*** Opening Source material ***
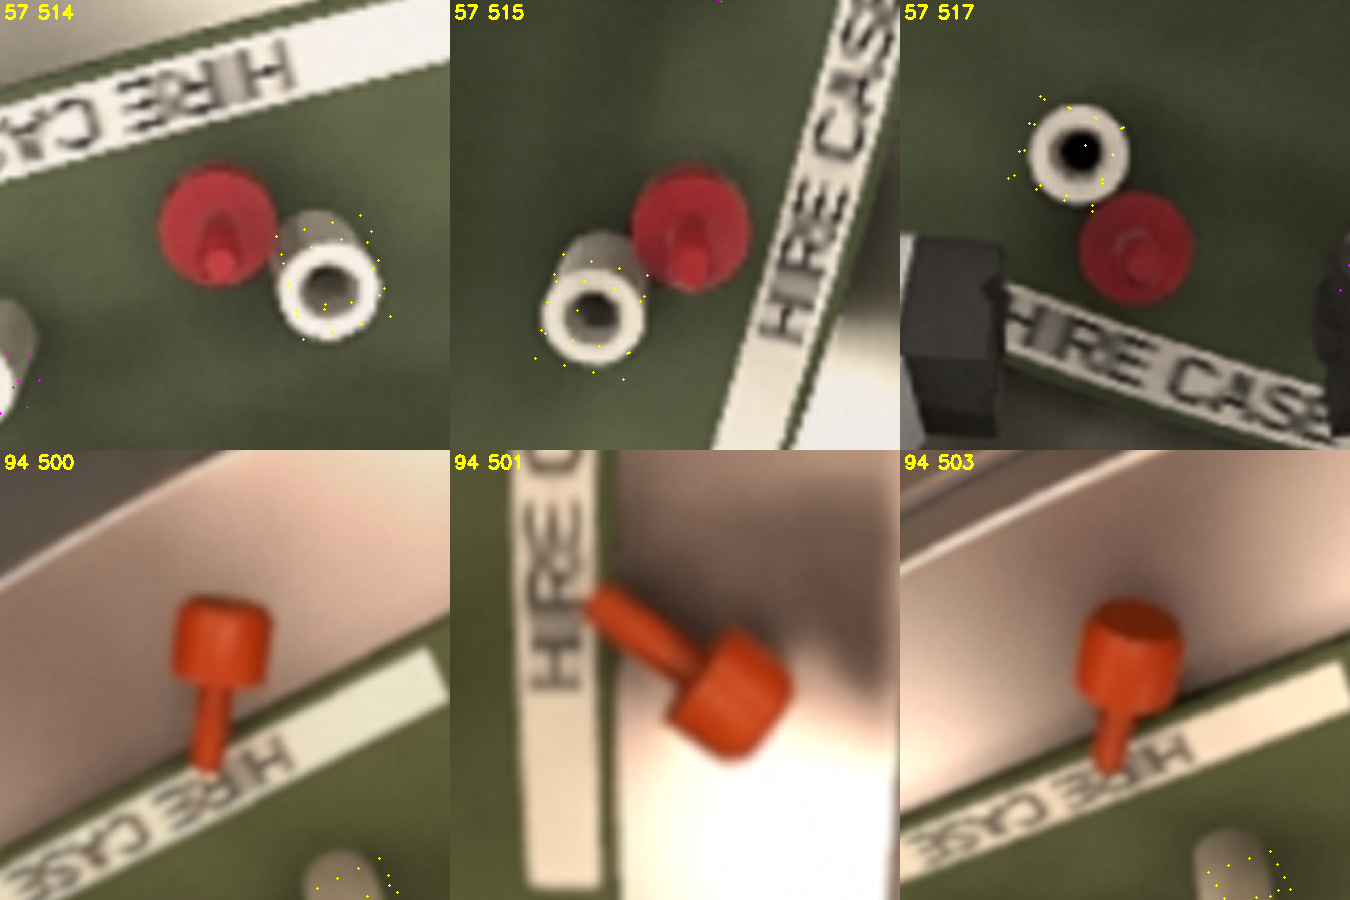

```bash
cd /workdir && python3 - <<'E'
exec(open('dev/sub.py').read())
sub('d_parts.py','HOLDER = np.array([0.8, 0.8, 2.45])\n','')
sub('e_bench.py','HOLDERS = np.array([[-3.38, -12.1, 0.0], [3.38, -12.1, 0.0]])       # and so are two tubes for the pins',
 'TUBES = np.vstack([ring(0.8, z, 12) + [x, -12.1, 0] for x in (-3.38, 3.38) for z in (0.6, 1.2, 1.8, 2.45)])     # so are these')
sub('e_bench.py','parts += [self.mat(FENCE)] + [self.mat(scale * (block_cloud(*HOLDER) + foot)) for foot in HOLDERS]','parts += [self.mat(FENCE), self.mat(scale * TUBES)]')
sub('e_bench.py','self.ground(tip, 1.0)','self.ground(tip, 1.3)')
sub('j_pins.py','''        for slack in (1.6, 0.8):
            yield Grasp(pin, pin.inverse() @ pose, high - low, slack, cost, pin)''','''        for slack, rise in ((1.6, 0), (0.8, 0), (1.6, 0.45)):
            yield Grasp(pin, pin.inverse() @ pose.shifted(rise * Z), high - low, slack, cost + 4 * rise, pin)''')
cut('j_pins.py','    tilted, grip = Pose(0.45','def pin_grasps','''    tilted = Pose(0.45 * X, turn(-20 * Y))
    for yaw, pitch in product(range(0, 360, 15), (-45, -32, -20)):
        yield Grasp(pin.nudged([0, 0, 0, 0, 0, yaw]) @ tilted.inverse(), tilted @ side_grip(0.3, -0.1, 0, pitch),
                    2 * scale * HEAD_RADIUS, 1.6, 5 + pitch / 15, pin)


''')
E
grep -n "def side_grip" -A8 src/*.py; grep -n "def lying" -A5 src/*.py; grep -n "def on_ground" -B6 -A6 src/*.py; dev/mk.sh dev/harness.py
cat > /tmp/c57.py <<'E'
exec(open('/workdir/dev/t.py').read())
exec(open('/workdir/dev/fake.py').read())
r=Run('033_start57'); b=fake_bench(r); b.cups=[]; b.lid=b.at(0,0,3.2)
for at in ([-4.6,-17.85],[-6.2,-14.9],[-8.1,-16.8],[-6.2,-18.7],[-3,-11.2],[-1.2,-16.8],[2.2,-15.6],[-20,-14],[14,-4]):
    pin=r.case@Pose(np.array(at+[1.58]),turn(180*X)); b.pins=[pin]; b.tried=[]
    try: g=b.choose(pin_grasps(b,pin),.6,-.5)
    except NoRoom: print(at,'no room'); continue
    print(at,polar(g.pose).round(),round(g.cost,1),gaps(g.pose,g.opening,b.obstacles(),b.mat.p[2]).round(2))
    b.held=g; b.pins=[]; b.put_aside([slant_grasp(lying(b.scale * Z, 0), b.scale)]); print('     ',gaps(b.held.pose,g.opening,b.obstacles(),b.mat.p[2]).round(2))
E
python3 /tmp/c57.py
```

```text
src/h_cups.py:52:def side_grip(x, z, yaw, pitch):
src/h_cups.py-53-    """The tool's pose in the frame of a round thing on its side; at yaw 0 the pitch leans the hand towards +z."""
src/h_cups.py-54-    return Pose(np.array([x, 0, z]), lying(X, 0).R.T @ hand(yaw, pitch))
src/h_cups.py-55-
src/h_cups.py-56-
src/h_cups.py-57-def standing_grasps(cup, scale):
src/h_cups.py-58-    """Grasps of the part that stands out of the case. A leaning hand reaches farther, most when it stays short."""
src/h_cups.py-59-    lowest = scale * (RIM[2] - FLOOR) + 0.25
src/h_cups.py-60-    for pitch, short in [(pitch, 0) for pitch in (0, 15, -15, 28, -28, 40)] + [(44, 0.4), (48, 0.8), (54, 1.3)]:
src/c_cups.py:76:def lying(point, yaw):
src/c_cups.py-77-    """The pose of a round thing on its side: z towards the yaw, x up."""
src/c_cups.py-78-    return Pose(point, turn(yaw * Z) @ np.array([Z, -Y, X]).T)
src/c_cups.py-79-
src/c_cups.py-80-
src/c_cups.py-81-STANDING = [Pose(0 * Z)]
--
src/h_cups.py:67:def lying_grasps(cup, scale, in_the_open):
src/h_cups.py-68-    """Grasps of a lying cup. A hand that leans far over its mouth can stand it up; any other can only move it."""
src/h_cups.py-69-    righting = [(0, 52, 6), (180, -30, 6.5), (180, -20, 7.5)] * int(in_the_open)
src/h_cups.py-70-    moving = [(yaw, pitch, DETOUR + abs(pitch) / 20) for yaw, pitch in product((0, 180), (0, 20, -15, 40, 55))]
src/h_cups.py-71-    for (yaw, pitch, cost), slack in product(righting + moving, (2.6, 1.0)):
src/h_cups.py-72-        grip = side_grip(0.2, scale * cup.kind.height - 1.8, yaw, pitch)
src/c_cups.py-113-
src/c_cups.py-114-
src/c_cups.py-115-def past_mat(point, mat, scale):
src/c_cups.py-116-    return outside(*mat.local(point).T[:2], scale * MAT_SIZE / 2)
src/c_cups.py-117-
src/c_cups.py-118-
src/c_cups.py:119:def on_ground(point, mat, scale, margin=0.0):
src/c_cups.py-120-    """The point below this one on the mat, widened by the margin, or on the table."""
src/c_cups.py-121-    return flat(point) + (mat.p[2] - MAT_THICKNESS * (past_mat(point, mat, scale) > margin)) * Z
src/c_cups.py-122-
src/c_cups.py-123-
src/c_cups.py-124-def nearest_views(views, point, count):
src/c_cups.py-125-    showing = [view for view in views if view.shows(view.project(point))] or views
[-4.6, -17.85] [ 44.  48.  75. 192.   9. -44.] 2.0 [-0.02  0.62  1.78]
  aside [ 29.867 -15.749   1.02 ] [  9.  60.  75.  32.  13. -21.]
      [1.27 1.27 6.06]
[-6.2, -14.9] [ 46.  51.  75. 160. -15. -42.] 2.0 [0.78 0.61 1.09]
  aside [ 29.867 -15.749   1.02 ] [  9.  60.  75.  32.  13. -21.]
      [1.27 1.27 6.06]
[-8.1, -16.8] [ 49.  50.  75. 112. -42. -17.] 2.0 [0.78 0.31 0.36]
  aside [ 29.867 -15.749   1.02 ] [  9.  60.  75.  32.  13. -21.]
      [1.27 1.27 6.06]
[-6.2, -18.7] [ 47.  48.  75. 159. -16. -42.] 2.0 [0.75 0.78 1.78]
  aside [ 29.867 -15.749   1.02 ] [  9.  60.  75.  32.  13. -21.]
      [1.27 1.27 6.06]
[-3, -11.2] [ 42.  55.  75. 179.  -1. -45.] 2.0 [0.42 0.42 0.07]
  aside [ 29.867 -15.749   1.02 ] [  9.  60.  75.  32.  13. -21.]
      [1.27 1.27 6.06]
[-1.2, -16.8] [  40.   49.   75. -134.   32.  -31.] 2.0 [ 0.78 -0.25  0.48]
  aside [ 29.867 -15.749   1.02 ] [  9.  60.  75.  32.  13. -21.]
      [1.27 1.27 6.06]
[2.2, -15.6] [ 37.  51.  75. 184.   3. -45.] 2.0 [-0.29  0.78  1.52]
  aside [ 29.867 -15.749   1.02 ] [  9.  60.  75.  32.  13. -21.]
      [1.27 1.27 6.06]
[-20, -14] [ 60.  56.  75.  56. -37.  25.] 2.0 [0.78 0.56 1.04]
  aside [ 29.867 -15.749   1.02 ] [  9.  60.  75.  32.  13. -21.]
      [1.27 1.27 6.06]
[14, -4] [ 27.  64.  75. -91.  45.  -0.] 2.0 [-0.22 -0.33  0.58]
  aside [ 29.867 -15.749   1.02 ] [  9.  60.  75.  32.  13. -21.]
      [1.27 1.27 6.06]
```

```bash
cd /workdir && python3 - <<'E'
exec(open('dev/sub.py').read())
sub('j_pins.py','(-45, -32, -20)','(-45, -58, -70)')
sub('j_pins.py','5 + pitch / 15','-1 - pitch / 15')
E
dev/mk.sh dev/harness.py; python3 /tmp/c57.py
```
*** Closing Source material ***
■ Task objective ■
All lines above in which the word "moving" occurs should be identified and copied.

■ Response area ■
src/h_cups.py-70-    moving = [(yaw, pitch, DETOUR + abs(pitch) / 20) for yaw, pitch in product((0, 180), (0, 20, -15, 40, 55))]
src/h_cups.py-71-    for (yaw, pitch, cost), slack in product(righting + moving, (2.6, 1.0)):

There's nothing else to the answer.